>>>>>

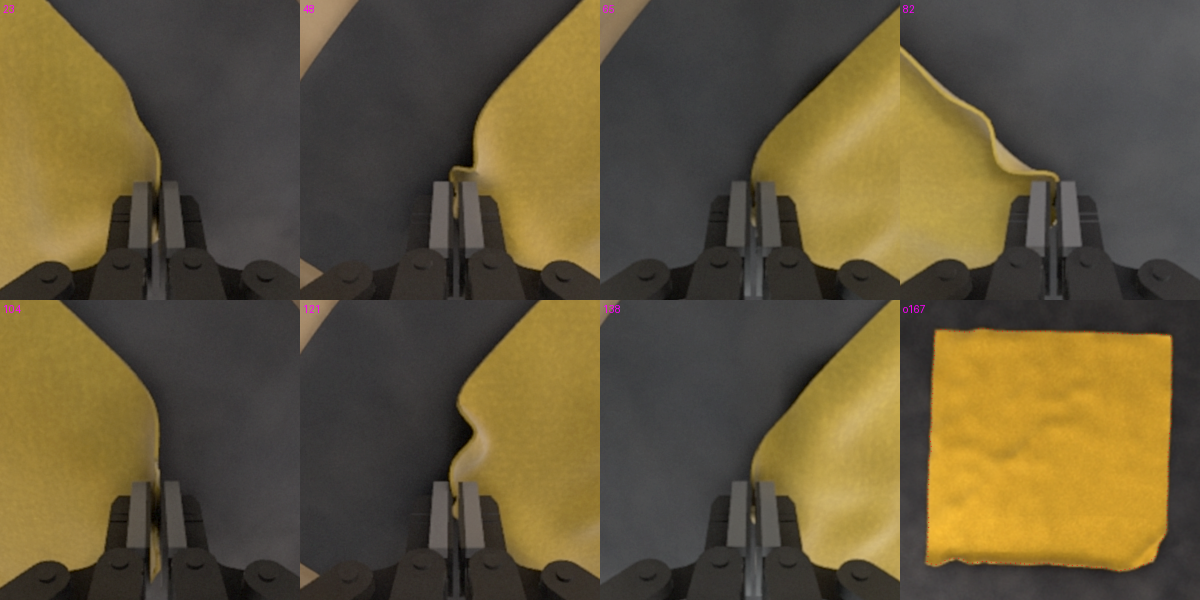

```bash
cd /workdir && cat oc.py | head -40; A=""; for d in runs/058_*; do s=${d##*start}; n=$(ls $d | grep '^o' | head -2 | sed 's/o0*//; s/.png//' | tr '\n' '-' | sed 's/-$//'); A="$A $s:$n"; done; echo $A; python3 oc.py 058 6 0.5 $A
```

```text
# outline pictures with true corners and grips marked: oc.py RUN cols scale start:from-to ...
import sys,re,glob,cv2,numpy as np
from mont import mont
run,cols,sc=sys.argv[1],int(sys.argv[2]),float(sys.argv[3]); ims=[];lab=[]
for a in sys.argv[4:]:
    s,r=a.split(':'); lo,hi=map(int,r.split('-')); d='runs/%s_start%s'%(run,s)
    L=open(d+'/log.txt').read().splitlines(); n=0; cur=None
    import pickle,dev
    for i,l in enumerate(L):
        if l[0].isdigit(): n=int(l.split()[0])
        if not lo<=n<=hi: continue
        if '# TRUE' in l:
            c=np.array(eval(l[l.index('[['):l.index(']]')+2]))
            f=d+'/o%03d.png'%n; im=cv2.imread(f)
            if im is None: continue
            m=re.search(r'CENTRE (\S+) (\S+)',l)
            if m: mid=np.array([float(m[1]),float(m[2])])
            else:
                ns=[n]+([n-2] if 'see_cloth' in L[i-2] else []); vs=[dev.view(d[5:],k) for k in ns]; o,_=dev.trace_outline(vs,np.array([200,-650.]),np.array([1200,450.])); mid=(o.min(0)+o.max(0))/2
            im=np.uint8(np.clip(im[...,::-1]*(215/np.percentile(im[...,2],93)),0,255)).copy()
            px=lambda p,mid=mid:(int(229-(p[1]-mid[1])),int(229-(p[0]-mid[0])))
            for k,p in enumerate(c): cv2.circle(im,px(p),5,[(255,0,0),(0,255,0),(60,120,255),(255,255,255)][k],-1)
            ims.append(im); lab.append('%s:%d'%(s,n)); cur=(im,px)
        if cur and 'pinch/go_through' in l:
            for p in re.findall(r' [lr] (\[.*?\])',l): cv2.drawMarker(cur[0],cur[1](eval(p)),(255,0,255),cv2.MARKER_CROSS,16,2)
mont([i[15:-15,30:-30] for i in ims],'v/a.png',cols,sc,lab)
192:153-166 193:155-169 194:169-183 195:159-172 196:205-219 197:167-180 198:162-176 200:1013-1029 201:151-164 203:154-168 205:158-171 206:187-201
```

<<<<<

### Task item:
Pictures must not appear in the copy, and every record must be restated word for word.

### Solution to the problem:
```bash
cd /workdir && cat oc.py | head -40; A=""; for d in runs/058_*; do s=${d##*start}; n=$(ls $d | grep '^o' | head -2 | sed 's/o0*//; s/.png//' | tr '\n' '-' | sed 's/-$//'); A="$A $s:$n"; done; echo $A; python3 oc.py 058 6 0.5 $A
```

```text
# outline pictures with true corners and grips marked: oc.py RUN cols scale start:from-to ...
import sys,re,glob,cv2,numpy as np
from mont import mont
run,cols,sc=sys.argv[1],int(sys.argv[2]),float(sys.argv[3]); ims=[];lab=[]
for a in sys.argv[4:]:
    s,r=a.split(':'); lo,hi=map(int,r.split('-')); d='runs/%s_start%s'%(run,s)
    L=open(d+'/log.txt').read().splitlines(); n=0; cur=None
    import pickle,dev
    for i,l in enumerate(L):
        if l[0].isdigit(): n=int(l.split()[0])
        if not lo<=n<=hi: continue
        if '# TRUE' in l:
            c=np.array(eval(l[l.index('[['):l.index(']]')+2]))
            f=d+'/o%03d.png'%n; im=cv2.imread(f)
            if im is None: continue
            m=re.search(r'CENTRE (\S+) (\S+)',l)
            if m: mid=np.array([float(m[1]),float(m[2])])
            else:
                ns=[n]+([n-2] if 'see_cloth' in L[i-2] else []); vs=[dev.view(d[5:],k) for k in ns]; o,_=dev.trace_outline(vs,np.array([200,-650.]),np.array([1200,450.])); mid=(o.min(0)+o.max(0))/2
            im=np.uint8(np.clip(im[...,::-1]*(215/np.percentile(im[...,2],93)),0,255)).copy()
            px=lambda p,mid=mid:(int(229-(p[1]-mid[1])),int(229-(p[0]-mid[0])))
            for k,p in enumerate(c): cv2.circle(im,px(p),5,[(255,0,0),(0,255,0),(60,120,255),(255,255,255)][k],-1)
            ims.append(im); lab.append('%s:%d'%(s,n)); cur=(im,px)
        if cur and 'pinch/go_through' in l:
            for p in re.findall(r' [lr] (\[.*?\])',l): cv2.drawMarker(cur[0],cur[1](eval(p)),(255,0,255),cv2.MARKER_CROSS,16,2)
mont([i[15:-15,30:-30] for i in ims],'v/a.png',cols,sc,lab)
192:153-166 193:155-169 194:169-183 195:159-172 196:205-219 197:167-180 198:162-176 200:1013-1029 201:151-164 203:154-168 205:158-171 206:187-201
```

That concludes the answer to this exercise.